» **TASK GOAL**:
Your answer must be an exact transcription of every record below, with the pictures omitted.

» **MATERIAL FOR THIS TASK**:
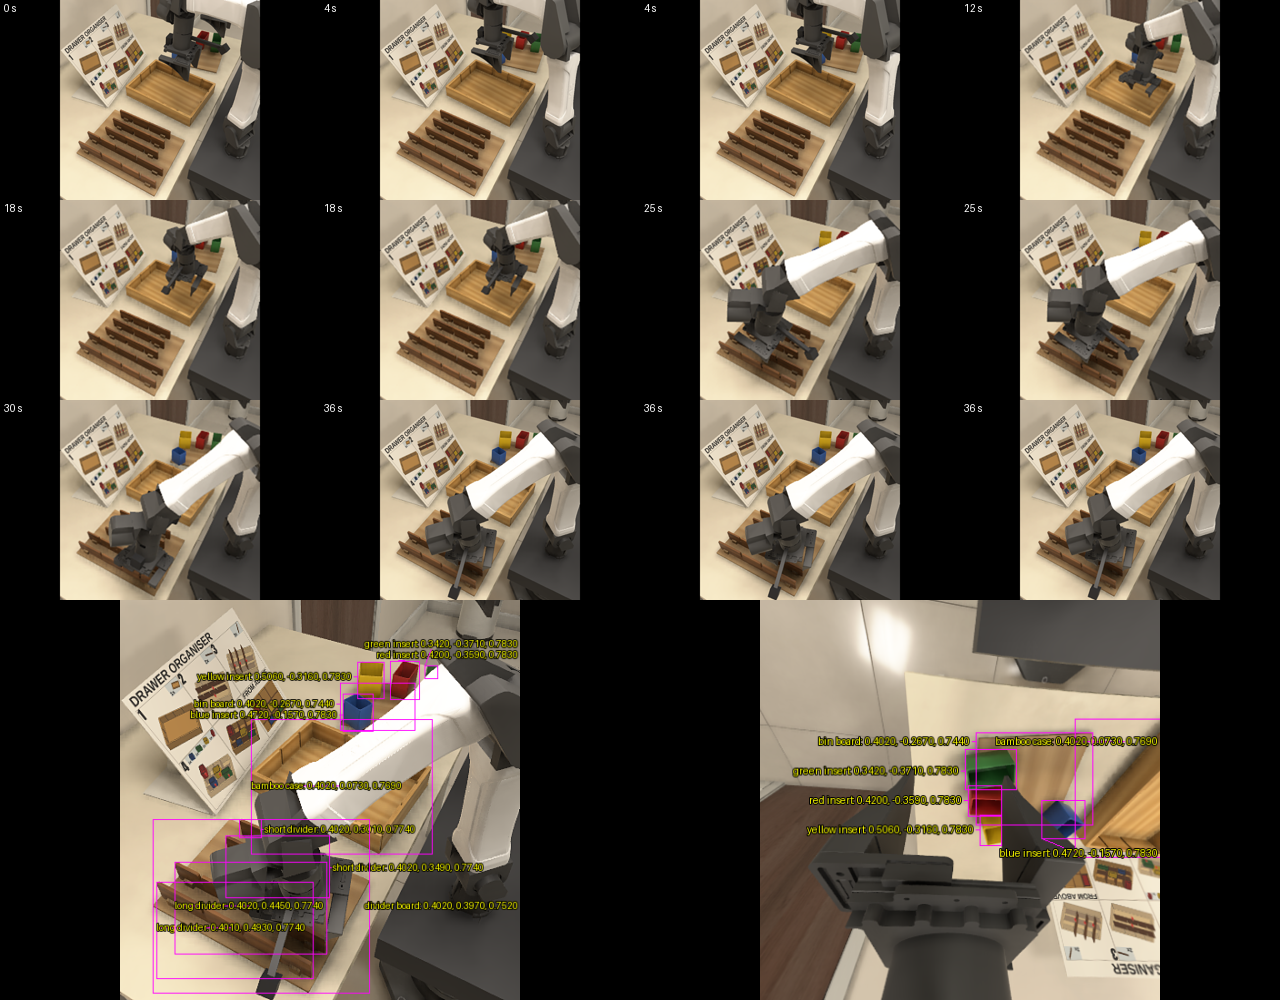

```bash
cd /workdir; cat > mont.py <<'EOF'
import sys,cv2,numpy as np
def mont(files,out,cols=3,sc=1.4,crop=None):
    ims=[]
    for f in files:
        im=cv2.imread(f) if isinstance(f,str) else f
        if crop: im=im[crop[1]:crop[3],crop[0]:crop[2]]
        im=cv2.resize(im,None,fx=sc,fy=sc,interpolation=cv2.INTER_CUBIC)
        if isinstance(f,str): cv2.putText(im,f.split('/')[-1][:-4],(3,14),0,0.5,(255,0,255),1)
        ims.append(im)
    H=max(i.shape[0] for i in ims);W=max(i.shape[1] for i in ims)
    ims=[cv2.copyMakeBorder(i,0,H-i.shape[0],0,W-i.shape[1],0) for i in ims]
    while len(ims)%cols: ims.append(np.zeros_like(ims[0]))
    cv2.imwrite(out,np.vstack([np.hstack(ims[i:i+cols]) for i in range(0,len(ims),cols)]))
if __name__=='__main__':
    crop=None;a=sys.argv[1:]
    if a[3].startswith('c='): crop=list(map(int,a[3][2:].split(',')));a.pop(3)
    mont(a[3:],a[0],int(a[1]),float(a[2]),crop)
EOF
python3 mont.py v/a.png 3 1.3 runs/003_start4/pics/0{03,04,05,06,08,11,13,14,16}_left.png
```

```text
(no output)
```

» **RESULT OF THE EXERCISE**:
```bash
cd /workdir; cat > mont.py <<'EOF'
import sys,cv2,numpy as np
def mont(files,out,cols=3,sc=1.4,crop=None):
    ims=[]
    for f in files:
        im=cv2.imread(f) if isinstance(f,str) else f
        if crop: im=im[crop[1]:crop[3],crop[0]:crop[2]]
        im=cv2.resize(im,None,fx=sc,fy=sc,interpolation=cv2.INTER_CUBIC)
        if isinstance(f,str): cv2.putText(im,f.split('/')[-1][:-4],(3,14),0,0.5,(255,0,255),1)
        ims.append(im)
    H=max(i.shape[0] for i in ims);W=max(i.shape[1] for i in ims)
    ims=[cv2.copyMakeBorder(i,0,H-i.shape[0],0,W-i.shape[1],0) for i in ims]
    while len(ims)%cols: ims.append(np.zeros_like(ims[0]))
    cv2.imwrite(out,np.vstack([np.hstack(ims[i:i+cols]) for i in range(0,len(ims),cols)]))
if __name__=='__main__':
    crop=None;a=sys.argv[1:]
    if a[3].startswith('c='): crop=list(map(int,a[3][2:].split(',')));a.pop(3)
    mont(a[3:],a[0],int(a[1]),float(a[2]),crop)
EOF
python3 mont.py v/a.png 3 1.3 runs/003_start4/pics/0{03,04,05,06,08,11,13,14,16}_left.png
```

```text
(no output)
```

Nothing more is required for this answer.